Fact: the ideal of polynomials that are zero on an algebraic
variety \( V\) is a radical ideal.
This is almost trivial. Say \( f \in K[x]\), and \( f^k\) is zero
over \( V\). Because the polynomial function takes values in a field, and
a field is an integral domain, we must have \( f(x) = 0, \forall x \in V\).
There you have it, the function-ness saves the day. Otherwise, proving that an ideal is radical may be no picnic.
You noticed I said “the ideal of polynomials that are…”
There is generally more than one ideal whose polynomials are zero on a variety,
but there is only one ideal that contains all the polynomials that are zero on the variety,
and it happens to be radical.
Nullstellensatz gives us a 1-1 correspondence between the variety \( V\) and the radical ideal of polynomials that are zero on \( V\).
An exercise
This exercise from An Invitation to Algebraic Geometry by Karen E. Smith et. al. took me a while to solve:
Exercise 2.3.1 (abridged) Check that the ideal \( (xy, xz)\) is radical.
There’s an algebraic route to this, which seemed forbidding to me: to imagine some \( f^k\) in the ideal, and prove that \( f\) must also be in the ideal.
But the Nullstellensatz opens up a different path: Prove that \( (xy, xz)\) is the ideal of functions that are zero on the variety defined by \( (xy, xz)\).
This sounds silly to the point of tautology. One would expect that any ideal \( I\) should be the ideal for the variety it defines. Yet…
We can define a variety using a non-radical ideal. Think of the ideal \( I\) generated by \( (x^2 - 1)^2\). Its associated variety is \( V=\\{1, -1\\}\). But there is a radical ideal, \( I = (x^2 - 1)\), which is the ideal associated with the variety \( V\).
How do we prove that \( (xy, xz)\) is the ideal? We need to prove that any function that is zero on the variety must be in the ideal. The variety is easily seen to be \( V=\\{(x,y,z) \in \mathbb{C}^3, x=0 \text{ or } y=z=0\\}\)
Say a polynomial \( g\) is zero on \( V\).
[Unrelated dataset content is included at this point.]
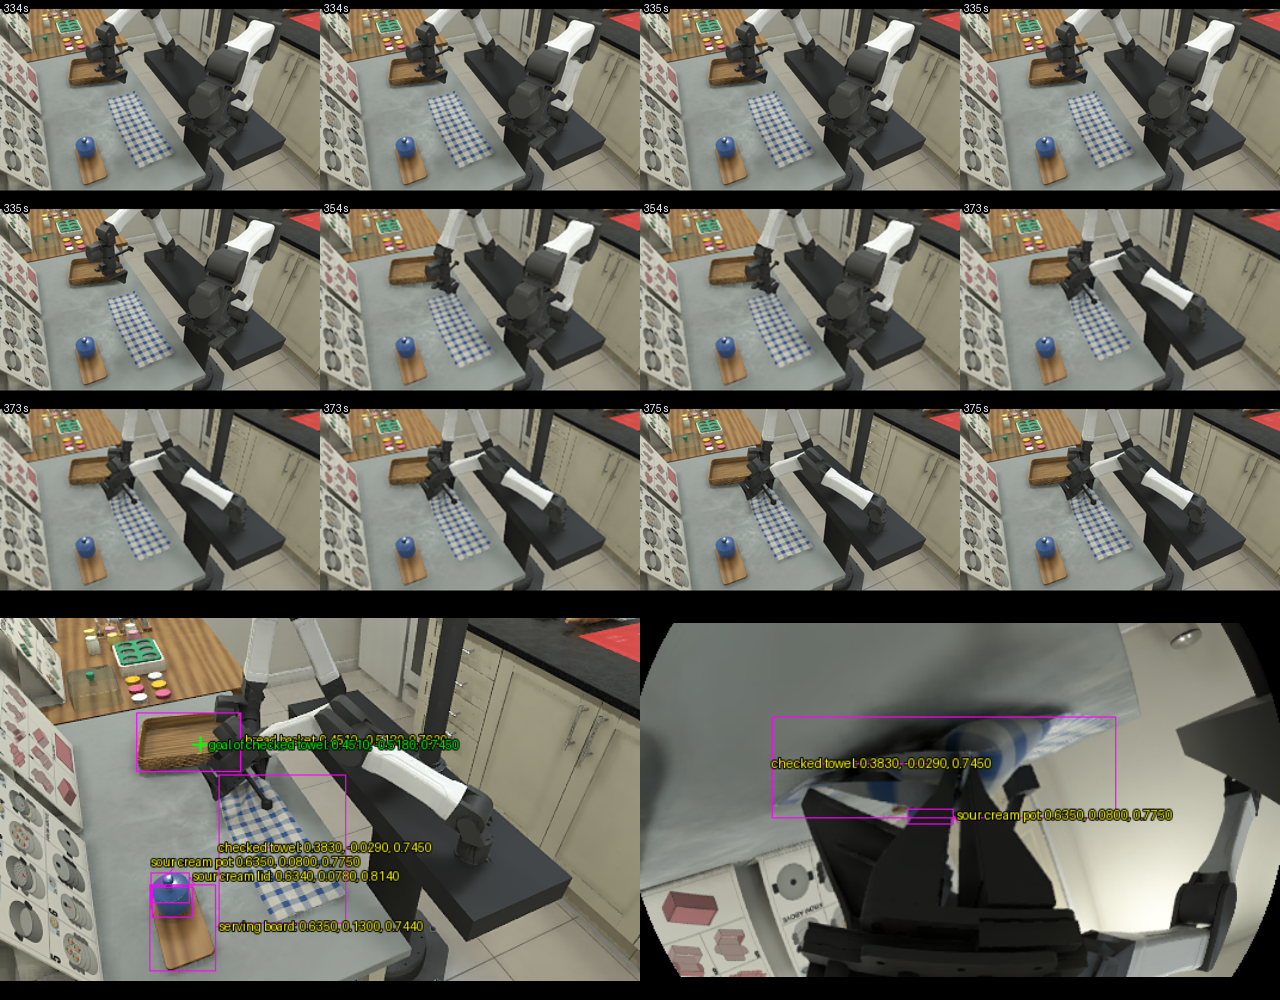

Since \( x=0 \rightarrow g=0\), we can deduce that it must be divisible by \( x\). Indeed, by long division,
\( g = q x + r(y, z)\), and if we let \( x=0\), we see we must have \( r(y, z) = 0\).
Let’s study the quotient \( q\). Clearly, like \( g\), \( q=0 \text{ if } y=z=0\)
Let’s try to divide \( q\) by \( y\). If it is fully divisible by \( y\), say \(q = q_0 y\), we’re done, because \( g = x q_0y \rightarrow g \in (xy, xz)\).
Let’s assume there’s a remainder:
\( q = q_1y + r_1(x, z)\)
Let’s divide again, this time \( r_1\) by \( z\).
\( q = q_1y + q_2z + r_2(x)\)
Since \( q = 0\) when \( y=z=0\), we must have \( r_2(x) = 0\).
So,
\( q = q_1y + q_2z \rightarrow g = x q_1 y + x q_2z \rightarrow g \in (xy, xz)\)
We conclude that \( (xy, xz)\) is the ideal for \( V\), so it’s radical.
Note that:
- The long division algorithm is algebraic, mostly
- But we used the function values to annul remainders
It still surprises me to switch back and forth on polynomials, more so than with other objects of dual nature.